I held my breath and listened, but if the killer heard the noise, he wasn’t coming. I pulled harder, but the board refused to give. I tried applying my weight to it and pushing on it, but that was even less effective.
“Come on,” I whispered. “Of all the cheap pieces of junk furniture in the world, you have to be the durable one.” I peered behind the bed and groaned inwardly at the sight of screws. What was I going to do with screws?
I looked at my fingernails. I didn’t have anything else. I shifted on the bed and tried to reach the screws with my fingers. My fingertips grazed one of the two screws and I tried to slide my fingernail into the groove. The angle wasn’t quite right; it would break my nail.
I picked at the wood around the head of the screw with my fingernails, carving out small gouges in the wood. I created a small furrow around the screw head an
d then tried to grip the screw with my fingertips and twist. It didn’t budge.
A strange sound—like someone punching their fist into their palm—accompanied by a strangled groan came from somewhere down the hall, and I stilled. Someone coughed and wheezed.
“Wake up,” an eerie voice demanded.
“Oh, it’s just you again,” a familiar Southern voice replied, but it sounded breathless and pained. He coughed again. Marx. He was alive. “So what’s the plan then? Are you just gonna beat me until I stop breathin’?”

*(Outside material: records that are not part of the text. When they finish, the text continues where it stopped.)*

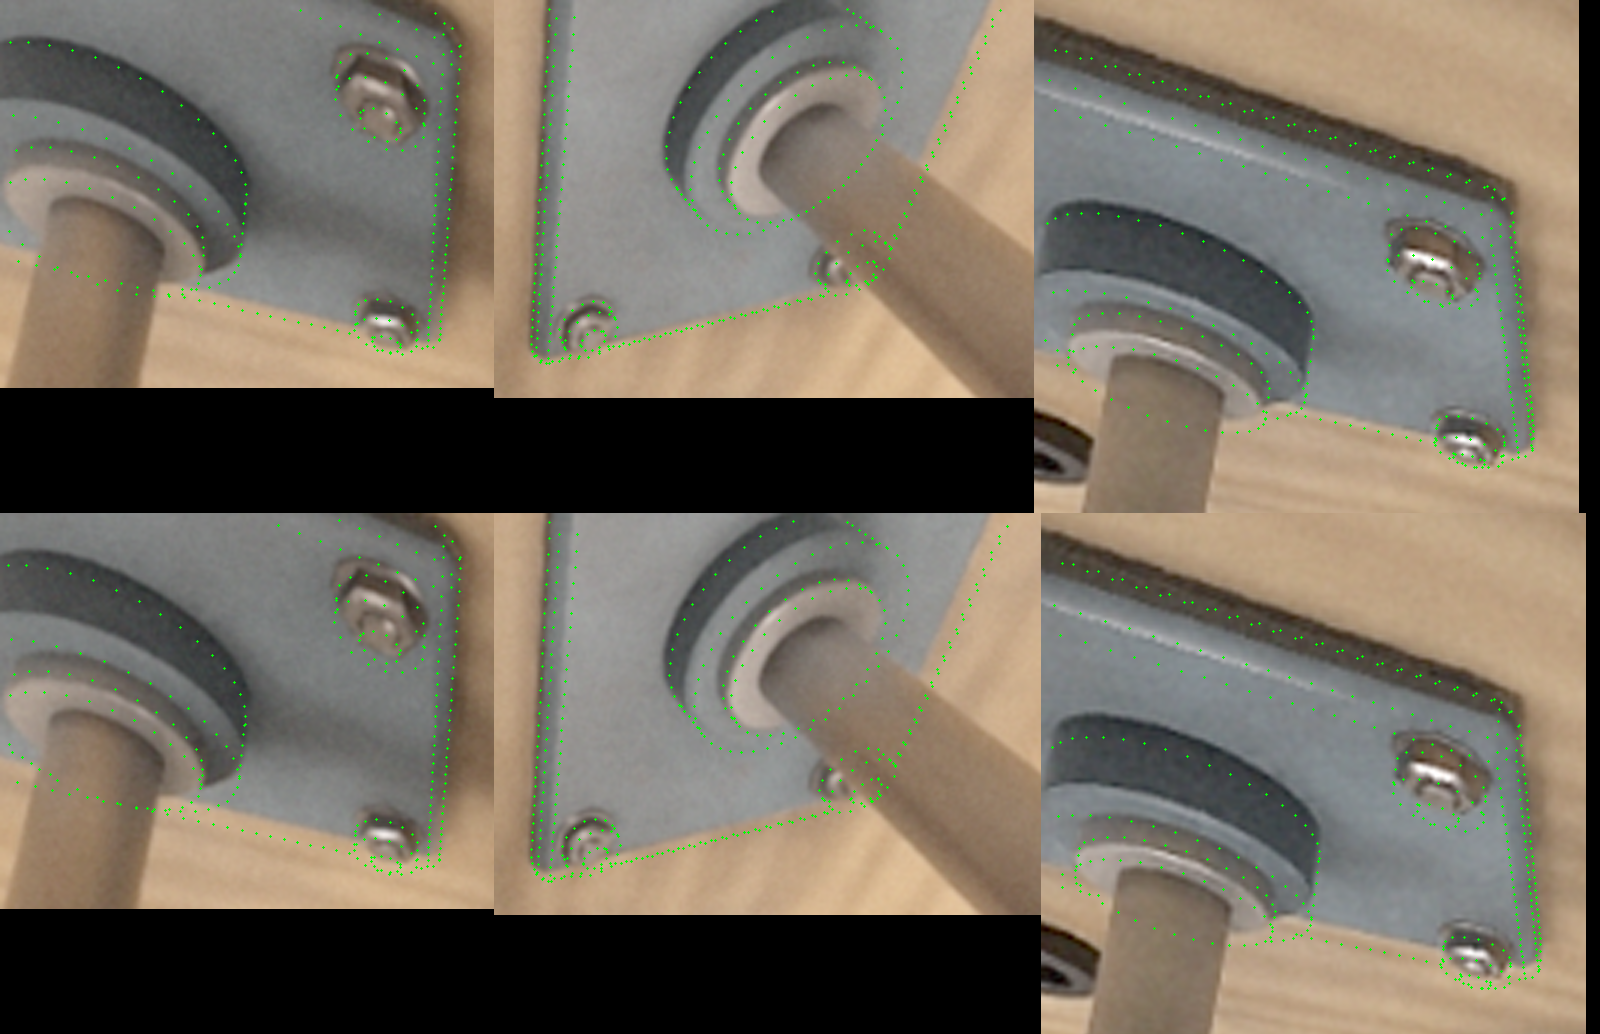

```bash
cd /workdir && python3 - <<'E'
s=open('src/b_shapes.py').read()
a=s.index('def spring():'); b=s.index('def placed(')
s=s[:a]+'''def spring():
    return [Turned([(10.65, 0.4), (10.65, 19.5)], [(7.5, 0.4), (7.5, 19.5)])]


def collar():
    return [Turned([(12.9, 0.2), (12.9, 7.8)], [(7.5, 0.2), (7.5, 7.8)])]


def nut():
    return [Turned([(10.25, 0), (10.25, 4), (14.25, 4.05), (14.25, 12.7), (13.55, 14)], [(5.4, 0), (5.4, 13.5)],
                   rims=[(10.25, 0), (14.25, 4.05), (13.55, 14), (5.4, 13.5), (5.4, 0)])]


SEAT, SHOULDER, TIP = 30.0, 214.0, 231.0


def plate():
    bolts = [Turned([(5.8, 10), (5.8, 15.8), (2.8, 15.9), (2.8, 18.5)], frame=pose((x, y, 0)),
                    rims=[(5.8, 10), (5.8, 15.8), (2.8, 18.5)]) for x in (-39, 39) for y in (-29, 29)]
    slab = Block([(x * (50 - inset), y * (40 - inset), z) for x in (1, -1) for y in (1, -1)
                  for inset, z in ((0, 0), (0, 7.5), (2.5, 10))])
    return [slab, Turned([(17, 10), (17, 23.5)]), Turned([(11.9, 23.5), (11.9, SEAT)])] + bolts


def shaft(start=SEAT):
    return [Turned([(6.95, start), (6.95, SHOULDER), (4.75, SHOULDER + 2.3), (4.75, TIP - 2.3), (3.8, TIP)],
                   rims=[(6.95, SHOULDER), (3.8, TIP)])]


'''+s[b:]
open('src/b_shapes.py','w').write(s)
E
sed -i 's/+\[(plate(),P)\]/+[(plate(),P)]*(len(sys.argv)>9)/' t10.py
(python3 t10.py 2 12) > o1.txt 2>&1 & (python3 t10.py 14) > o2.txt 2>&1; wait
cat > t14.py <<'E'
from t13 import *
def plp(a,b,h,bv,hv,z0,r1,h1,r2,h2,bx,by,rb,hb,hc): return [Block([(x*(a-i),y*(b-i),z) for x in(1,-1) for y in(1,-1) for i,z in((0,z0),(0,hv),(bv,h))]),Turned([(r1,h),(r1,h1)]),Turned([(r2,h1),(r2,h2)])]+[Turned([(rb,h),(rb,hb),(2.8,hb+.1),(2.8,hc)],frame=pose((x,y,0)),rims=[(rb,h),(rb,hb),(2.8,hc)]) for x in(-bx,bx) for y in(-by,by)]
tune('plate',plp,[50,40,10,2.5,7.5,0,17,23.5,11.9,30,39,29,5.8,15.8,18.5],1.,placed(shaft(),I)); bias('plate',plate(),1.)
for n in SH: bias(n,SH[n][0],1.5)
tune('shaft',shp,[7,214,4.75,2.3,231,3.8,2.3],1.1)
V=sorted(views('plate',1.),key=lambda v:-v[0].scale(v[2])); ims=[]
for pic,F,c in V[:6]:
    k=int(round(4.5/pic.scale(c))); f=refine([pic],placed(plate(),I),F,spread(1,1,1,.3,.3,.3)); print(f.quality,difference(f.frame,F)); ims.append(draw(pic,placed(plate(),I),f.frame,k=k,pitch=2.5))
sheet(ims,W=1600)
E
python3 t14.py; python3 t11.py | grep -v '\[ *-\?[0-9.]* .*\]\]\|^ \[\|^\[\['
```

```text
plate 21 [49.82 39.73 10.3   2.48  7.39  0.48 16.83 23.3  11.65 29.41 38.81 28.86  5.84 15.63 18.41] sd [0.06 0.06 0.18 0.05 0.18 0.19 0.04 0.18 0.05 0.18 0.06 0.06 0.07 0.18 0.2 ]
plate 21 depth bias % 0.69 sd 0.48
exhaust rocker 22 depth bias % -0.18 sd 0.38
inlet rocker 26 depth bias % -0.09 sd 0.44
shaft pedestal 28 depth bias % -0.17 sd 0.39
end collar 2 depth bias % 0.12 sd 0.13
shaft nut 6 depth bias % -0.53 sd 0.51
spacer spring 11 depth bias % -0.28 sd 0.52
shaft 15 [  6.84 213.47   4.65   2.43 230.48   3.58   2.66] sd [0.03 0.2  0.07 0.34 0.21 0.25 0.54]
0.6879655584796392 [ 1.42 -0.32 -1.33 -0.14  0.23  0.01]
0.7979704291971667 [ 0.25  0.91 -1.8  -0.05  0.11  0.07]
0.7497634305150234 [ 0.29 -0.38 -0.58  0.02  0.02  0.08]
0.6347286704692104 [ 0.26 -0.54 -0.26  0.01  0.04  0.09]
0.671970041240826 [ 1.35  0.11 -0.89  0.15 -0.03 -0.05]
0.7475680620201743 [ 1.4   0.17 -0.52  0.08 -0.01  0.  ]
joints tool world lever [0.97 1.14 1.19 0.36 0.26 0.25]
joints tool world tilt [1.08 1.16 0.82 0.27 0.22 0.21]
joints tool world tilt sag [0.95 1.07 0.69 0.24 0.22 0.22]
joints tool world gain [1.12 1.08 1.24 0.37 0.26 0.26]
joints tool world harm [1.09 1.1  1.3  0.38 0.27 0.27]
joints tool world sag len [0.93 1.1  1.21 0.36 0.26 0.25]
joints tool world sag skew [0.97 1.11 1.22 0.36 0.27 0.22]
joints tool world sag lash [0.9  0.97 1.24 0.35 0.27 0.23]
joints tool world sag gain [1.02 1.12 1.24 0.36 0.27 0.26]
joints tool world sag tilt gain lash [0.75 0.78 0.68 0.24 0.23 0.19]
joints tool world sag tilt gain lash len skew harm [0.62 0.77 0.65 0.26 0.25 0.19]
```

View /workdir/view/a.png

“Tempting, but no,” the killer replied in a velvety soft voice. “I’m going to let you watch—helplessly—while I enjoy my time with her. And then I’ll kill you.”
There was a long pause before Marx asked worriedly, “Enjoy your time with whom?” He didn’t know I was here. What a way to find out all his efforts at protection had been for nothing.
I could hear the smugness dripping from the killer’s voice even from down the hall. “She has an uncanny ability to walk right into harm’s way. I found her in the woods looking for you.”
“I don’t believe you.”
“This is hers. Her sister had one just like it. She never takes it off. Very much like your wedding ring,” the killer explained.
I looked at my left wrist and realized for the first time that my bracelet was gone. He’d taken it. Why? As a trophy, or so he could taunt Marx with it the way he’d taunted me with his wedding ring? I wanted that back.
“I was planning on just putting you out of my misery, but . . . the two of you have grown so fond of each other. It’ll be so much more enjoyable this way,” the killer said.
“You leave her alone,” Marx growled angrily.
“Mmm, no. I don’t think I’ll do that. In fact, she’s probably waking up now.”
My spine went completely rigid when I heard his heavy footsteps coming down the hallway. That same childhood terror flooded through me as I listened to the ominous sound of his impending arrival. I couldn’t climb out the window this time. There was no running away.